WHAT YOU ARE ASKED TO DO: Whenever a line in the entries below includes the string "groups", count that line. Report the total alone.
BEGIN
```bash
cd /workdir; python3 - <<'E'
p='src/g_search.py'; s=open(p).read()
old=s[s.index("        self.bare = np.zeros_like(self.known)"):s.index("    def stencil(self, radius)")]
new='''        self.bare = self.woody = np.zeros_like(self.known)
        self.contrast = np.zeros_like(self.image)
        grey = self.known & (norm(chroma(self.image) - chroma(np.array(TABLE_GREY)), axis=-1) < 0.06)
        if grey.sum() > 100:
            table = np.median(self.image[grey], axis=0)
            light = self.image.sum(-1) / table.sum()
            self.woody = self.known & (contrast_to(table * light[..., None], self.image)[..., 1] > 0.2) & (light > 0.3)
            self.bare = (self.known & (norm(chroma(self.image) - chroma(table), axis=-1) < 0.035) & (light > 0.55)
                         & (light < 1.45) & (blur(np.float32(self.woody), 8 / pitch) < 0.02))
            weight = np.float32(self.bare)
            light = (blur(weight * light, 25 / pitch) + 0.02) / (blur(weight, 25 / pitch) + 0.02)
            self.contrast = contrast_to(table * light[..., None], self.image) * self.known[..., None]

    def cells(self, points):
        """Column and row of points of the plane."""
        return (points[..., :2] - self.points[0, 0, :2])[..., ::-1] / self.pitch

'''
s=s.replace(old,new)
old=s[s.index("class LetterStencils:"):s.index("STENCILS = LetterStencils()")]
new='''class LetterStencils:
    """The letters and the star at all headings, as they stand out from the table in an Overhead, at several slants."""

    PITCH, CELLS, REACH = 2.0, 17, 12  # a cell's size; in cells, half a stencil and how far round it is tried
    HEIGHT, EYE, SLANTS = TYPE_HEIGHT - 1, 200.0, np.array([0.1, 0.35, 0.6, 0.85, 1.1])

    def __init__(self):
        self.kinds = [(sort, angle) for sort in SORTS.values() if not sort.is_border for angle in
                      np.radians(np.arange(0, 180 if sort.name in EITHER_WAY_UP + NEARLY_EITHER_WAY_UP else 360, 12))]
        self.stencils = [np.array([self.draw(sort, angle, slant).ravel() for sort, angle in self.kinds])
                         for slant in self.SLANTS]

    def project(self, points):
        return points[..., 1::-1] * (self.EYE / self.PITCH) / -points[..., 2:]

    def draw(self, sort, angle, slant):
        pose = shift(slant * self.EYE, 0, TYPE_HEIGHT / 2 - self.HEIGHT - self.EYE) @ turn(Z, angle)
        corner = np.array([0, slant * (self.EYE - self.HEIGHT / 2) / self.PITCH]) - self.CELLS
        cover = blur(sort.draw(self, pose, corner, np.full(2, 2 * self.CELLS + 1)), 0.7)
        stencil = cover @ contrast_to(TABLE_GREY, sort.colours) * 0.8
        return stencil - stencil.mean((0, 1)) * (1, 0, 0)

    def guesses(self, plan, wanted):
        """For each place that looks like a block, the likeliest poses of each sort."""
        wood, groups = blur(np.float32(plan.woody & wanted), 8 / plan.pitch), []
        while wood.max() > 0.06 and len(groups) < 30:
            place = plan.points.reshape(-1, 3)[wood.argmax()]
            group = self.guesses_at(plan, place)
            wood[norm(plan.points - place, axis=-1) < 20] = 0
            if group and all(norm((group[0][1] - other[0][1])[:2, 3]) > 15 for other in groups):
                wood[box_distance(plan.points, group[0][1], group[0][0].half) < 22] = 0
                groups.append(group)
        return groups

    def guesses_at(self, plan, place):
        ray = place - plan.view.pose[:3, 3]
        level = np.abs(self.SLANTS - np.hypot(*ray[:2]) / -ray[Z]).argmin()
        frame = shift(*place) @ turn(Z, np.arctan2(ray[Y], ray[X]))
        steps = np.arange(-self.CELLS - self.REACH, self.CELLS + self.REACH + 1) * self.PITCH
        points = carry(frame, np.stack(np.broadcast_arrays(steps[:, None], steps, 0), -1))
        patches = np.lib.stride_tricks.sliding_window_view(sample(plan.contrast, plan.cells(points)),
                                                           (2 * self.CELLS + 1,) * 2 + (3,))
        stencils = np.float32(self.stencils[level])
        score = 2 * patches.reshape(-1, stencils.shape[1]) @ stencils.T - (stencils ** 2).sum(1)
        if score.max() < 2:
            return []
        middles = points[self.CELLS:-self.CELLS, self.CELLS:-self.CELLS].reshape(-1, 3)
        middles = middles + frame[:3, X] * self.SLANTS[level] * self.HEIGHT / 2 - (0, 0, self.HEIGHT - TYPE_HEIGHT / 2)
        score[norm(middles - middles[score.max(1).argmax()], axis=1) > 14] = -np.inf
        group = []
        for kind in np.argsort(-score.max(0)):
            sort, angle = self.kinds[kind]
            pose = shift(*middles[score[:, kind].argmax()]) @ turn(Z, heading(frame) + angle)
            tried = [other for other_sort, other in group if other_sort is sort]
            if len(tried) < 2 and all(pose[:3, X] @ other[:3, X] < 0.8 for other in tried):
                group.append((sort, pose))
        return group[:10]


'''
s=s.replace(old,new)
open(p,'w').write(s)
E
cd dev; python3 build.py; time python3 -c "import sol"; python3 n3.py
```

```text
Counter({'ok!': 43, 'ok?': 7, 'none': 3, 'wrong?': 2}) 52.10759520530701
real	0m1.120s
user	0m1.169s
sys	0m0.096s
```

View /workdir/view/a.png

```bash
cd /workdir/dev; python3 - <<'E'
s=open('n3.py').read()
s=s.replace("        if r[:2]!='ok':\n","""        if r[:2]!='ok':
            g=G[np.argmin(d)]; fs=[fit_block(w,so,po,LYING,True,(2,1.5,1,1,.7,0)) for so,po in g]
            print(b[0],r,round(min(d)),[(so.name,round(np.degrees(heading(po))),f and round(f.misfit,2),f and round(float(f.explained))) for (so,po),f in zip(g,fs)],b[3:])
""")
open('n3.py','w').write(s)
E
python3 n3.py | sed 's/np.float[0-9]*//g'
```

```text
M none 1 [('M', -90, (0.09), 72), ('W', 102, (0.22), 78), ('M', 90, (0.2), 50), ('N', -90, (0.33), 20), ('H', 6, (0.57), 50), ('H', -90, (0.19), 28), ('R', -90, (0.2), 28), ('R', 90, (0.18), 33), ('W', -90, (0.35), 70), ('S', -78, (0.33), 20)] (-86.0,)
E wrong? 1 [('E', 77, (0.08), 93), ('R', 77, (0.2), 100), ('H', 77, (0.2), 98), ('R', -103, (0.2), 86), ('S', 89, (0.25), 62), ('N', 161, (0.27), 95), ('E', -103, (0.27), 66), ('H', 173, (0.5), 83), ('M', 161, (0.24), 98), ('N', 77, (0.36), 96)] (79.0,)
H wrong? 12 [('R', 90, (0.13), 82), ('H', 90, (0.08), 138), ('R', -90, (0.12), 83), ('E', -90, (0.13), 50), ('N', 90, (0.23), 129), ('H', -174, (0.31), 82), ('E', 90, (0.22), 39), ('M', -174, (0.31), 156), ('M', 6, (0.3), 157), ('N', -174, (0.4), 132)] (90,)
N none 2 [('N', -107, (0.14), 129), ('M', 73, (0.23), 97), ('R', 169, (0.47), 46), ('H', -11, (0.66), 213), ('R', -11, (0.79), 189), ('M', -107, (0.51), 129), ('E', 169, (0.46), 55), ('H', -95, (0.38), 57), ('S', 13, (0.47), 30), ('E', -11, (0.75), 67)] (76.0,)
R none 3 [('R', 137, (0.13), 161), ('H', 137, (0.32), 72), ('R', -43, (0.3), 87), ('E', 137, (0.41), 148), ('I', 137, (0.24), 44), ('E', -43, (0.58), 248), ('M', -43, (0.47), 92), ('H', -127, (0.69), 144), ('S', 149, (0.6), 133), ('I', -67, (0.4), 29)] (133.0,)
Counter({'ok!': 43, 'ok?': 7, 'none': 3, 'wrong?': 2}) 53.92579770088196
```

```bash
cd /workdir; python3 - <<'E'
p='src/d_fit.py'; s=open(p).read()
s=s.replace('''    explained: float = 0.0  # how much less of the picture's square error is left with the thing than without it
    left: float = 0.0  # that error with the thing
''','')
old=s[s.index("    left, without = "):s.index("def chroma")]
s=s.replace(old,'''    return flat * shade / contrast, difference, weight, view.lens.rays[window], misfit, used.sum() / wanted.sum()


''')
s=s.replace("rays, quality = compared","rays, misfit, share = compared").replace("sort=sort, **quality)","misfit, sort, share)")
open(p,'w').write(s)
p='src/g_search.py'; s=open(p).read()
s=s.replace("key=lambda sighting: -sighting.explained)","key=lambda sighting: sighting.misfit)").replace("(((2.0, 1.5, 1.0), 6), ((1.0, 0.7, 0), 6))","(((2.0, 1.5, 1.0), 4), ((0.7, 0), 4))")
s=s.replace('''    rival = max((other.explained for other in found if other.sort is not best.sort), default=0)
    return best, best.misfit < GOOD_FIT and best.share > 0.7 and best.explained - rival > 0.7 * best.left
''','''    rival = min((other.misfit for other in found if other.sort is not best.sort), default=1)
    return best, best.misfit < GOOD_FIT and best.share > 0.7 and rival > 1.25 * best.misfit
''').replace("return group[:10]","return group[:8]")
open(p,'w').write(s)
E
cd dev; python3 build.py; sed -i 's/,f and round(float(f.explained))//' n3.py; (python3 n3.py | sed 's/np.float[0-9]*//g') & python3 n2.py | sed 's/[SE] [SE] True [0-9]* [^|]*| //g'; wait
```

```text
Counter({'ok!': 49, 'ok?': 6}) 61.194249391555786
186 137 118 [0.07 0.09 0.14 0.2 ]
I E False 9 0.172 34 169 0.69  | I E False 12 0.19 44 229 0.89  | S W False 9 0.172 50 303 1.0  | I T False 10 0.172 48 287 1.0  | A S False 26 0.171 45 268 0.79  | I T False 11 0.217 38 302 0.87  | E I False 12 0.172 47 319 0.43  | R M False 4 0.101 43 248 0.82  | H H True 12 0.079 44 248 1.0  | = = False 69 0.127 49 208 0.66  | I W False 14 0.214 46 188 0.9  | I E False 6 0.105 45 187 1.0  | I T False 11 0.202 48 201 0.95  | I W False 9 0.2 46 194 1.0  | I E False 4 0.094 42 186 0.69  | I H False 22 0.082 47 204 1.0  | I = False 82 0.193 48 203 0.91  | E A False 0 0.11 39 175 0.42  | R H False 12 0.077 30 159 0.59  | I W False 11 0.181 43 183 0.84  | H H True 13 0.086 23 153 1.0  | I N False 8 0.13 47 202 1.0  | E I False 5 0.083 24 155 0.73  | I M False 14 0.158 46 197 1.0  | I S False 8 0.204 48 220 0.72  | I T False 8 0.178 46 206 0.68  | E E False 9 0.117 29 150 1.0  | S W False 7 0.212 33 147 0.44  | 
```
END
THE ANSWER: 5